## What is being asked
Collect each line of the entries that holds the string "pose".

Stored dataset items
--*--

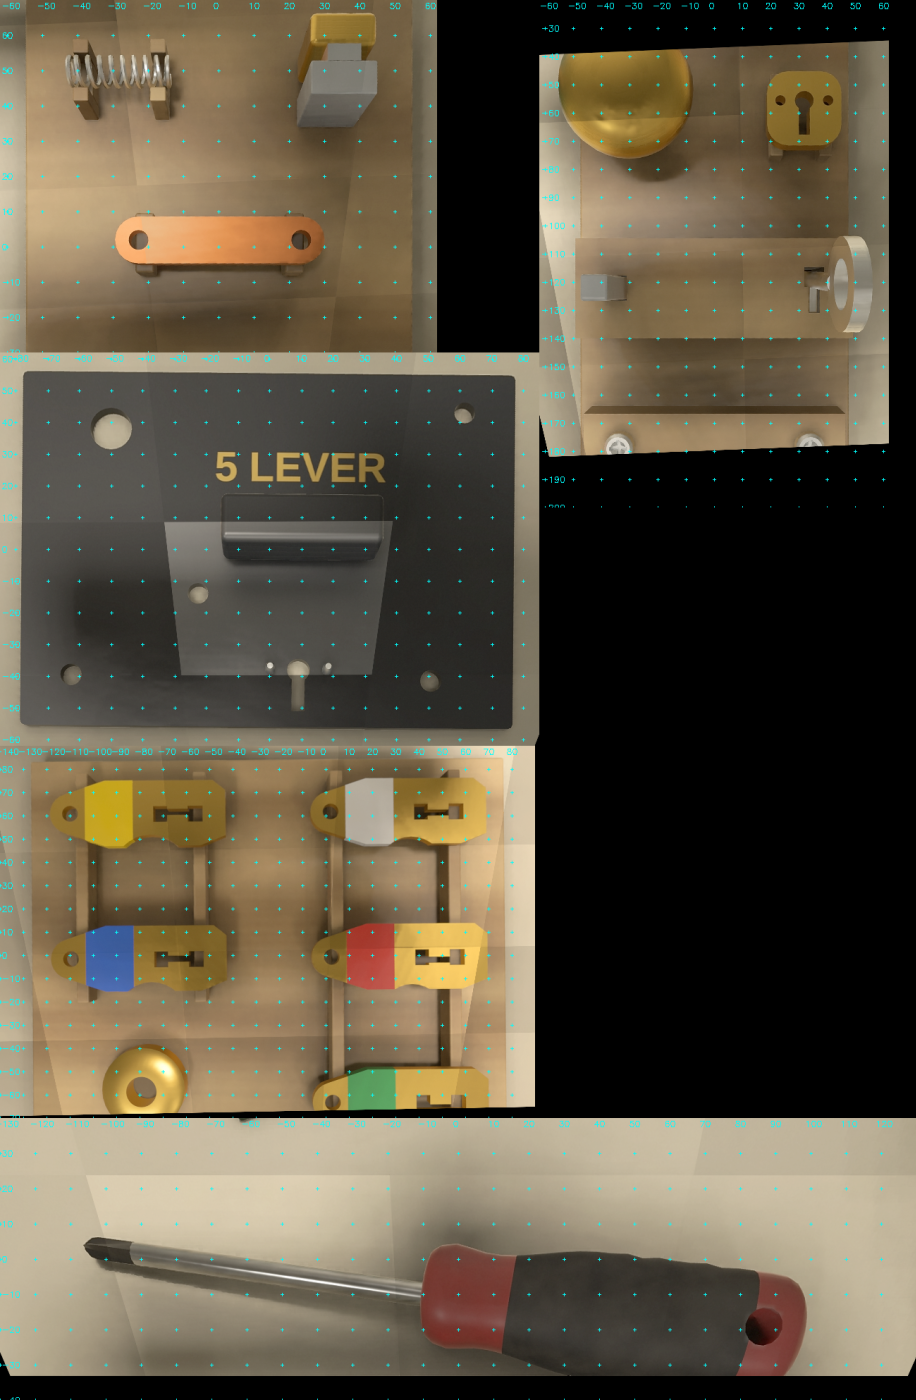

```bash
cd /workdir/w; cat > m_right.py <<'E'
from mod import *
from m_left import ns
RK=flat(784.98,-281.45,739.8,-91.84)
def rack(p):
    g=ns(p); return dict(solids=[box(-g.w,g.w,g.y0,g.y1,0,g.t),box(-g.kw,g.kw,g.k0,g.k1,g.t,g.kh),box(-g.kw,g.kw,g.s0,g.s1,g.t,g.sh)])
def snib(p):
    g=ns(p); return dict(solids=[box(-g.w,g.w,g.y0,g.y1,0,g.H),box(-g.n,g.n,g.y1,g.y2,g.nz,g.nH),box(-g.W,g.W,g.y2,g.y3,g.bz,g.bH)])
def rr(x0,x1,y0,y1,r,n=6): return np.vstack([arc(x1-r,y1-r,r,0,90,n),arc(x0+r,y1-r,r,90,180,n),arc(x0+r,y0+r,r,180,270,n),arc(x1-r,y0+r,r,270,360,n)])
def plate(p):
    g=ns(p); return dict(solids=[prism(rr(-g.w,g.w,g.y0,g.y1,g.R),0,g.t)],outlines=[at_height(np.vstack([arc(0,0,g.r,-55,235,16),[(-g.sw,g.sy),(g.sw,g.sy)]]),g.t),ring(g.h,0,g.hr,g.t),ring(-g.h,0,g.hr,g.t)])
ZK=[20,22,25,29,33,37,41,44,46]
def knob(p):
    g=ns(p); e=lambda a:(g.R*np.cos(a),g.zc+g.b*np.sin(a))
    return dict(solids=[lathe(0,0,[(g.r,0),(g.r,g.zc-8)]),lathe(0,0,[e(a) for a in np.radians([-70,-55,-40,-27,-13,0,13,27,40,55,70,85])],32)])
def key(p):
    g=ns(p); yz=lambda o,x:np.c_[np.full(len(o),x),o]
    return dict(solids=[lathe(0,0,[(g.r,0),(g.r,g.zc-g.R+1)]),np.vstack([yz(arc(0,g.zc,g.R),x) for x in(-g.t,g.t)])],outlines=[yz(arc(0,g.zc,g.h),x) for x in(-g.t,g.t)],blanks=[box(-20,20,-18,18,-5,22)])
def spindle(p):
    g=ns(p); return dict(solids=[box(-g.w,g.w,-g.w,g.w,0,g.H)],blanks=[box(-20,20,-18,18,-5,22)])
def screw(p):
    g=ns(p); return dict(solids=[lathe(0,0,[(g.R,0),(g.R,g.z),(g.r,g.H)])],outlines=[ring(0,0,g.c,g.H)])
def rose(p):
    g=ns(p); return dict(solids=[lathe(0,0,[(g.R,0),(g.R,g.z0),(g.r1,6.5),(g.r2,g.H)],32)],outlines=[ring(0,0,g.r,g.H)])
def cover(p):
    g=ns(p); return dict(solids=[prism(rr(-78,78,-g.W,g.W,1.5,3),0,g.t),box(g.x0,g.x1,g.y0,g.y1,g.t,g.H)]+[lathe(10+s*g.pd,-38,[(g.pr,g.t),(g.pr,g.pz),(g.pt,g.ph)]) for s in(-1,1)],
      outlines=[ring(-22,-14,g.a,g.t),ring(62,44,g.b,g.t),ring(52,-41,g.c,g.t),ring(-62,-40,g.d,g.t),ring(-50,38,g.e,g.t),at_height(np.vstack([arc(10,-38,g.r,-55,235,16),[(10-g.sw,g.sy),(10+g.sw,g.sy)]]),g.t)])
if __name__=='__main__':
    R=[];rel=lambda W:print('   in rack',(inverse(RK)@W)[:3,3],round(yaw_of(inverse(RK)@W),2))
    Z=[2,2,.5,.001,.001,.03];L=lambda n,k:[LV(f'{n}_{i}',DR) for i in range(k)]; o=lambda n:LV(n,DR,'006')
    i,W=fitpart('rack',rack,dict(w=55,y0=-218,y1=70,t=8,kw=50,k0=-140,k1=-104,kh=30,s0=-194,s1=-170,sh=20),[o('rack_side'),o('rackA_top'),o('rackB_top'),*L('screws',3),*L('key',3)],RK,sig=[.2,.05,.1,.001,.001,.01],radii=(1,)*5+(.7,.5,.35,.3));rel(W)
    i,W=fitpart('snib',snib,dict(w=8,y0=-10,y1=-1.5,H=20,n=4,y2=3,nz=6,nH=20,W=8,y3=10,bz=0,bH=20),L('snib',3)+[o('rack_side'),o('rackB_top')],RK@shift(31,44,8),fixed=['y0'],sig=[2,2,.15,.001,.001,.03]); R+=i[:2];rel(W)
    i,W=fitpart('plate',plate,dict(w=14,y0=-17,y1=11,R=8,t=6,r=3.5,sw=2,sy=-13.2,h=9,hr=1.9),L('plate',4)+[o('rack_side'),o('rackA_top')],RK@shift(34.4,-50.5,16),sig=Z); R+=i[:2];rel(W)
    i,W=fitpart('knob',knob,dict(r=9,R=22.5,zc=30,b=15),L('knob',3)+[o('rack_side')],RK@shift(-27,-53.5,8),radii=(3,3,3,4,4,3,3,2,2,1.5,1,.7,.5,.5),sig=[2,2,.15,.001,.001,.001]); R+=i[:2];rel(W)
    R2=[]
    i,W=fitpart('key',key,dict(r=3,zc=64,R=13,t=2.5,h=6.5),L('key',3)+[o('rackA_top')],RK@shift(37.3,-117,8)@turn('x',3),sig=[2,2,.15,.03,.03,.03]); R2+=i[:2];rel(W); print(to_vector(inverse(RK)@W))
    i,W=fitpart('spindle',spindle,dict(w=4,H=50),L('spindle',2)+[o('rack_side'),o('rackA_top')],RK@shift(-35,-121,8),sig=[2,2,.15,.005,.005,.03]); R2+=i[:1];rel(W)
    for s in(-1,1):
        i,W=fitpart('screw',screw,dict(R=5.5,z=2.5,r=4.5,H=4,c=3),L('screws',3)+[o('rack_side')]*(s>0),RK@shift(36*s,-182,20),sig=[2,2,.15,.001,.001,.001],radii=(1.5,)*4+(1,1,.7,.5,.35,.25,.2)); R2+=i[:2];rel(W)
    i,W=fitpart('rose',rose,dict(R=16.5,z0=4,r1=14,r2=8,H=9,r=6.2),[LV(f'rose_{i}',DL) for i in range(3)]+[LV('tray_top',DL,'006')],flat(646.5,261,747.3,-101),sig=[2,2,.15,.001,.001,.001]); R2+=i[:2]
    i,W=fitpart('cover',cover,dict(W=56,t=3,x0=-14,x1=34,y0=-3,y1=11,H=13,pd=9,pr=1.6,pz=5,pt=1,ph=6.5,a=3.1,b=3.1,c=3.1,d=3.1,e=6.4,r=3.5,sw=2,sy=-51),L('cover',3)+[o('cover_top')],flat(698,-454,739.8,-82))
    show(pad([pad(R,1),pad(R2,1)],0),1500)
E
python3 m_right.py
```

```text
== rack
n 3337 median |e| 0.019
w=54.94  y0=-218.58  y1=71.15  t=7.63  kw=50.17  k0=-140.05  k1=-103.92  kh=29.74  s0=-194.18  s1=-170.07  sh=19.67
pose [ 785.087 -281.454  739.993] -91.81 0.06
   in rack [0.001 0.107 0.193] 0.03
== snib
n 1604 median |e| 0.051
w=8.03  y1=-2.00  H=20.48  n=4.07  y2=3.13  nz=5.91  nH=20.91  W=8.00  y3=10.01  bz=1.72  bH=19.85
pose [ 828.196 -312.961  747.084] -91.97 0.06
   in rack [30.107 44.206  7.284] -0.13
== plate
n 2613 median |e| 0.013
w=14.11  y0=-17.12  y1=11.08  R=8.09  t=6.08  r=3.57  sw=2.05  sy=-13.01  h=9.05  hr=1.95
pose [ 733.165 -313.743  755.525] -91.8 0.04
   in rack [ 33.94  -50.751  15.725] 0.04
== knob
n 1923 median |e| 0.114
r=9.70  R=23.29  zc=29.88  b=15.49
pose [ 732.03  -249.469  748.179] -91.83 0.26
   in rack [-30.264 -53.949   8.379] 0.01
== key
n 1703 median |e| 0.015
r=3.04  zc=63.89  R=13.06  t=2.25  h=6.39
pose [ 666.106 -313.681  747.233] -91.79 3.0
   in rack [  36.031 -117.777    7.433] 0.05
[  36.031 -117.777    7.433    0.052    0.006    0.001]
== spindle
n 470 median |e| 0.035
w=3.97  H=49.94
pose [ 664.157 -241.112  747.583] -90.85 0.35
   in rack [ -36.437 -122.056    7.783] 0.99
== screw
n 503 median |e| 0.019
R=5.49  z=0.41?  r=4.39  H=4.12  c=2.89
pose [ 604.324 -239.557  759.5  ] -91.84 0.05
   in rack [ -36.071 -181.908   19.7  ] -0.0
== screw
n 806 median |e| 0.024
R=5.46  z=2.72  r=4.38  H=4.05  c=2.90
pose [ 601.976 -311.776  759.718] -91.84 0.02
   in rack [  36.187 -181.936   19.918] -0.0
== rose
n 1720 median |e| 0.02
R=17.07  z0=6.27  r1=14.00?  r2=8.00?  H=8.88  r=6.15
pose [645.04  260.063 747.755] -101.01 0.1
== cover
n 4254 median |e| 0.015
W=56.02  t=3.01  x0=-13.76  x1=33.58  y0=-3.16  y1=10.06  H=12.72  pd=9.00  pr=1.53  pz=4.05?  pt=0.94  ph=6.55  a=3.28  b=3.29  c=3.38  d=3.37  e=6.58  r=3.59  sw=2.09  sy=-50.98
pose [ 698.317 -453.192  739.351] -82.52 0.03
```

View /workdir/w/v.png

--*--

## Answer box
pose [ 785.087 -281.454  739.993] -91.81 0.06
pose [ 828.196 -312.961  747.084] -91.97 0.06
pose [ 733.165 -313.743  755.525] -91.8 0.04
pose [ 732.03  -249.469  748.179] -91.83 0.26
pose [ 666.106 -313.681  747.233] -91.79 3.0
pose [ 664.157 -241.112  747.583] -90.85 0.35
pose [ 604.324 -239.557  759.5  ] -91.84 0.05
pose [ 601.976 -311.776  759.718] -91.84 0.02
pose [645.04  260.063 747.755] -101.01 0.1
pose [ 698.317 -453.192  739.351] -82.52 0.03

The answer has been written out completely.